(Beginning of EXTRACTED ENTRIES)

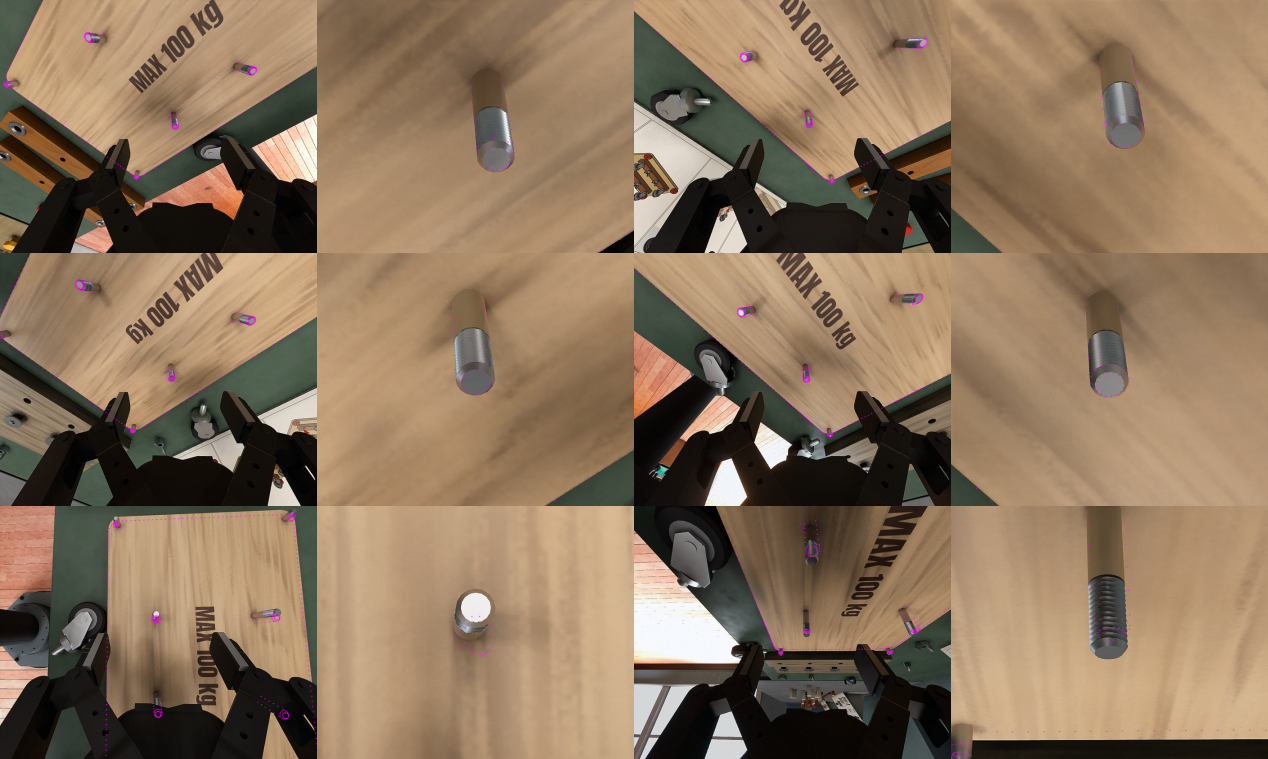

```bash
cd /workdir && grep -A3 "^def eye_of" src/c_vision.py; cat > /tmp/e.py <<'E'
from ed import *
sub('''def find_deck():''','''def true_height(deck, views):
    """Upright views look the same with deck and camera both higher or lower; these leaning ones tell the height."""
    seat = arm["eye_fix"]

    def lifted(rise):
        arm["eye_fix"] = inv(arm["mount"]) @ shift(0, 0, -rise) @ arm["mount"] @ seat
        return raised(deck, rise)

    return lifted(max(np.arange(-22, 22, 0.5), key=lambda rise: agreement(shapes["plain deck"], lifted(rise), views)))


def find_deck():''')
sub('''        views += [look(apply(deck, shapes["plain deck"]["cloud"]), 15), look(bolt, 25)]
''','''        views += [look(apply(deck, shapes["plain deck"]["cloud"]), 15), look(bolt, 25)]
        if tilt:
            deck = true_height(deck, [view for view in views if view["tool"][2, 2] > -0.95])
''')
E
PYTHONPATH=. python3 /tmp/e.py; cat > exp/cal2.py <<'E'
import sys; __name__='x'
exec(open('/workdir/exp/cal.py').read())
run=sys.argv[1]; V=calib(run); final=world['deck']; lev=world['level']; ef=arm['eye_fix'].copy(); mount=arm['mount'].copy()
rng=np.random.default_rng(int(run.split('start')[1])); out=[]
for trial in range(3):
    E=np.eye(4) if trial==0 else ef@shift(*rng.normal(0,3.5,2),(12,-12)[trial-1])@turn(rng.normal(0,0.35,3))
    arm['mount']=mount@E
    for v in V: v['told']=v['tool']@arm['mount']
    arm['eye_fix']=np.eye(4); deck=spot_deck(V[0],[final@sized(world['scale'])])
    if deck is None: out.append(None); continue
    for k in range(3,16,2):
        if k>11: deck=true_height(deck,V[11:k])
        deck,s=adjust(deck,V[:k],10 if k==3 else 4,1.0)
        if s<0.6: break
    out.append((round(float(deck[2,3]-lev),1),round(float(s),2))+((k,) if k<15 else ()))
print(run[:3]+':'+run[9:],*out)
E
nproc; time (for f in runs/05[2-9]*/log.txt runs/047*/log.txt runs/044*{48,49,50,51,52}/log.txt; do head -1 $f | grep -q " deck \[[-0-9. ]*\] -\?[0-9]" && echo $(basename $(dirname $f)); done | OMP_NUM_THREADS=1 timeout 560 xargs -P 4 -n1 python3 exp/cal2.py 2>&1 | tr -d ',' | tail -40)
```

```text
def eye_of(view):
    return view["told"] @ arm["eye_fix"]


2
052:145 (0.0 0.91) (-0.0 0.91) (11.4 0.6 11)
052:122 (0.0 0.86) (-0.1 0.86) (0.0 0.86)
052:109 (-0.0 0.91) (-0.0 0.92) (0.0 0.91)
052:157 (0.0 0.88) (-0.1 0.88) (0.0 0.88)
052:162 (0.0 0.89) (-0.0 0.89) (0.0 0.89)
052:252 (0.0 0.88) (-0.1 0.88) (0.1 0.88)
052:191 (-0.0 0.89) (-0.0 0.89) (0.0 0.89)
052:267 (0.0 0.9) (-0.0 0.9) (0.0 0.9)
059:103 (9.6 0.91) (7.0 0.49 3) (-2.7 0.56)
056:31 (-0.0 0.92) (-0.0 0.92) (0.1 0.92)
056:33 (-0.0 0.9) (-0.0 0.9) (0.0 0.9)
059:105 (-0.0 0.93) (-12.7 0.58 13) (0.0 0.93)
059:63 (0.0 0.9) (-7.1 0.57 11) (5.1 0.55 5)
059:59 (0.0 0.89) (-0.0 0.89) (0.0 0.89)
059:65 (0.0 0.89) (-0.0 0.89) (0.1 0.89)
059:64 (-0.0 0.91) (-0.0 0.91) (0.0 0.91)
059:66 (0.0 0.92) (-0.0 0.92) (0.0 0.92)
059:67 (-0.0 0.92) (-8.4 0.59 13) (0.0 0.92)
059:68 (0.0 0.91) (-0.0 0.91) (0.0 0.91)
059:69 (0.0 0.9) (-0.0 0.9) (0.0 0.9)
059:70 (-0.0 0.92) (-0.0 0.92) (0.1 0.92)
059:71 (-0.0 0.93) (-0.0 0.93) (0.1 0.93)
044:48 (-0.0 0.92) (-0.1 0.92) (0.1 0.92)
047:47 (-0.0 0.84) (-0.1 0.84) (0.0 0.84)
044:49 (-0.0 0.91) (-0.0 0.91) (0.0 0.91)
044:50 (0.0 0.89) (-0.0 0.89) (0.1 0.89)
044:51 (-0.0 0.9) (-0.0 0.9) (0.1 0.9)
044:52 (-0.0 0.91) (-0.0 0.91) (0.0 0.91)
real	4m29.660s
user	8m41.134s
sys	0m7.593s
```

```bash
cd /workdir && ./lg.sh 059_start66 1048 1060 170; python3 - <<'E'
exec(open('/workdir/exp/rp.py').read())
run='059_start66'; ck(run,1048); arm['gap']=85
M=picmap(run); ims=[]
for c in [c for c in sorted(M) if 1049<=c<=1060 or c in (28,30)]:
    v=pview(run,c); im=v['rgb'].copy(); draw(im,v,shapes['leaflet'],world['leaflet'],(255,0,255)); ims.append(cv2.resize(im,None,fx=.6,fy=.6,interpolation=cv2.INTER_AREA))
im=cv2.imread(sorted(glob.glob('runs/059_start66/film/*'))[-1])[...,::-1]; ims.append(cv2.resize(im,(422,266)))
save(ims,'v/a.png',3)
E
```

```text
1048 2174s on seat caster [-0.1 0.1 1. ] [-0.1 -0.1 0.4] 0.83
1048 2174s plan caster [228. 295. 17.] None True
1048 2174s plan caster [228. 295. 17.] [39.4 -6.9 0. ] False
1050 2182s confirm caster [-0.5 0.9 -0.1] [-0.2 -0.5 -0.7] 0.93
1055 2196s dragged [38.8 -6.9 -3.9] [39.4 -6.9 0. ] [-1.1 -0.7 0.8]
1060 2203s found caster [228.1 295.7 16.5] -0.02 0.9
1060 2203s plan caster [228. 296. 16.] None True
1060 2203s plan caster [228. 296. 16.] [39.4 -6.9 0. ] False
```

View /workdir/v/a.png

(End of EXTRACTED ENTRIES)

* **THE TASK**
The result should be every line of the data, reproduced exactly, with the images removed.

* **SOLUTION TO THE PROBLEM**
```bash
cd /workdir && grep -A3 "^def eye_of" src/c_vision.py; cat > /tmp/e.py <<'E'
from ed import *
sub('''def find_deck():''','''def true_height(deck, views):
    """Upright views look the same with deck and camera both higher or lower; these leaning ones tell the height."""
    seat = arm["eye_fix"]

    def lifted(rise):
        arm["eye_fix"] = inv(arm["mount"]) @ shift(0, 0, -rise) @ arm["mount"] @ seat
        return raised(deck, rise)

    return lifted(max(np.arange(-22, 22, 0.5), key=lambda rise: agreement(shapes["plain deck"], lifted(rise), views)))


def find_deck():''')
sub('''        views += [look(apply(deck, shapes["plain deck"]["cloud"]), 15), look(bolt, 25)]
''','''        views += [look(apply(deck, shapes["plain deck"]["cloud"]), 15), look(bolt, 25)]
        if tilt:
            deck = true_height(deck, [view for view in views if view["tool"][2, 2] > -0.95])
''')
E
PYTHONPATH=. python3 /tmp/e.py; cat > exp/cal2.py <<'E'
import sys; __name__='x'
exec(open('/workdir/exp/cal.py').read())
run=sys.argv[1]; V=calib(run); final=world['deck']; lev=world['level']; ef=arm['eye_fix'].copy(); mount=arm['mount'].copy()
rng=np.random.default_rng(int(run.split('start')[1])); out=[]
for trial in range(3):
    E=np.eye(4) if trial==0 else ef@shift(*rng.normal(0,3.5,2),(12,-12)[trial-1])@turn(rng.normal(0,0.35,3))
    arm['mount']=mount@E
    for v in V: v['told']=v['tool']@arm['mount']
    arm['eye_fix']=np.eye(4); deck=spot_deck(V[0],[final@sized(world['scale'])])
    if deck is None: out.append(None); continue
    for k in range(3,16,2):
        if k>11: deck=true_height(deck,V[11:k])
        deck,s=adjust(deck,V[:k],10 if k==3 else 4,1.0)
        if s<0.6: break
    out.append((round(float(deck[2,3]-lev),1),round(float(s),2))+((k,) if k<15 else ()))
print(run[:3]+':'+run[9:],*out)
E
nproc; time (for f in runs/05[2-9]*/log.txt runs/047*/log.txt runs/044*{48,49,50,51,52}/log.txt; do head -1 $f | grep -q " deck \[[-0-9. ]*\] -\?[0-9]" && echo $(basename $(dirname $f)); done | OMP_NUM_THREADS=1 timeout 560 xargs -P 4 -n1 python3 exp/cal2.py 2>&1 | tr -d ',' | tail -40)
```

```text
def eye_of(view):
    return view["told"] @ arm["eye_fix"]


2
052:145 (0.0 0.91) (-0.0 0.91) (11.4 0.6 11)
052:122 (0.0 0.86) (-0.1 0.86) (0.0 0.86)
052:109 (-0.0 0.91) (-0.0 0.92) (0.0 0.91)
052:157 (0.0 0.88) (-0.1 0.88) (0.0 0.88)
052:162 (0.0 0.89) (-0.0 0.89) (0.0 0.89)
052:252 (0.0 0.88) (-0.1 0.88) (0.1 0.88)
052:191 (-0.0 0.89) (-0.0 0.89) (0.0 0.89)
052:267 (0.0 0.9) (-0.0 0.9) (0.0 0.9)
059:103 (9.6 0.91) (7.0 0.49 3) (-2.7 0.56)
056:31 (-0.0 0.92) (-0.0 0.92) (0.1 0.92)
056:33 (-0.0 0.9) (-0.0 0.9) (0.0 0.9)
059:105 (-0.0 0.93) (-12.7 0.58 13) (0.0 0.93)
059:63 (0.0 0.9) (-7.1 0.57 11) (5.1 0.55 5)
059:59 (0.0 0.89) (-0.0 0.89) (0.0 0.89)
059:65 (0.0 0.89) (-0.0 0.89) (0.1 0.89)
059:64 (-0.0 0.91) (-0.0 0.91) (0.0 0.91)
059:66 (0.0 0.92) (-0.0 0.92) (0.0 0.92)
059:67 (-0.0 0.92) (-8.4 0.59 13) (0.0 0.92)
059:68 (0.0 0.91) (-0.0 0.91) (0.0 0.91)
059:69 (0.0 0.9) (-0.0 0.9) (0.0 0.9)
059:70 (-0.0 0.92) (-0.0 0.92) (0.1 0.92)
059:71 (-0.0 0.93) (-0.0 0.93) (0.1 0.93)
044:48 (-0.0 0.92) (-0.1 0.92) (0.1 0.92)
047:47 (-0.0 0.84) (-0.1 0.84) (0.0 0.84)
044:49 (-0.0 0.91) (-0.0 0.91) (0.0 0.91)
044:50 (0.0 0.89) (-0.0 0.89) (0.1 0.89)
044:51 (-0.0 0.9) (-0.0 0.9) (0.1 0.9)
044:52 (-0.0 0.91) (-0.0 0.91) (0.0 0.91)
real	4m29.660s
user	8m41.134s
sys	0m7.593s
```

```bash
cd /workdir && ./lg.sh 059_start66 1048 1060 170; python3 - <<'E'
exec(open('/workdir/exp/rp.py').read())
run='059_start66'; ck(run,1048); arm['gap']=85
M=picmap(run); ims=[]
for c in [c for c in sorted(M) if 1049<=c<=1060 or c in (28,30)]:
    v=pview(run,c); im=v['rgb'].copy(); draw(im,v,shapes['leaflet'],world['leaflet'],(255,0,255)); ims.append(cv2.resize(im,None,fx=.6,fy=.6,interpolation=cv2.INTER_AREA))
im=cv2.imread(sorted(glob.glob('runs/059_start66/film/*'))[-1])[...,::-1]; ims.append(cv2.resize(im,(422,266)))
save(ims,'v/a.png',3)
E
```

```text
1048 2174s on seat caster [-0.1 0.1 1. ] [-0.1 -0.1 0.4] 0.83
1048 2174s plan caster [228. 295. 17.] None True
1048 2174s plan caster [228. 295. 17.] [39.4 -6.9 0. ] False
1050 2182s confirm caster [-0.5 0.9 -0.1] [-0.2 -0.5 -0.7] 0.93
1055 2196s dragged [38.8 -6.9 -3.9] [39.4 -6.9 0. ] [-1.1 -0.7 0.8]
1060 2203s found caster [228.1 295.7 16.5] -0.02 0.9
1060 2203s plan caster [228. 296. 16.] None True
1060 2203s plan caster [228. 296. 16.] [39.4 -6.9 0. ] False
```

View /workdir/v/a.png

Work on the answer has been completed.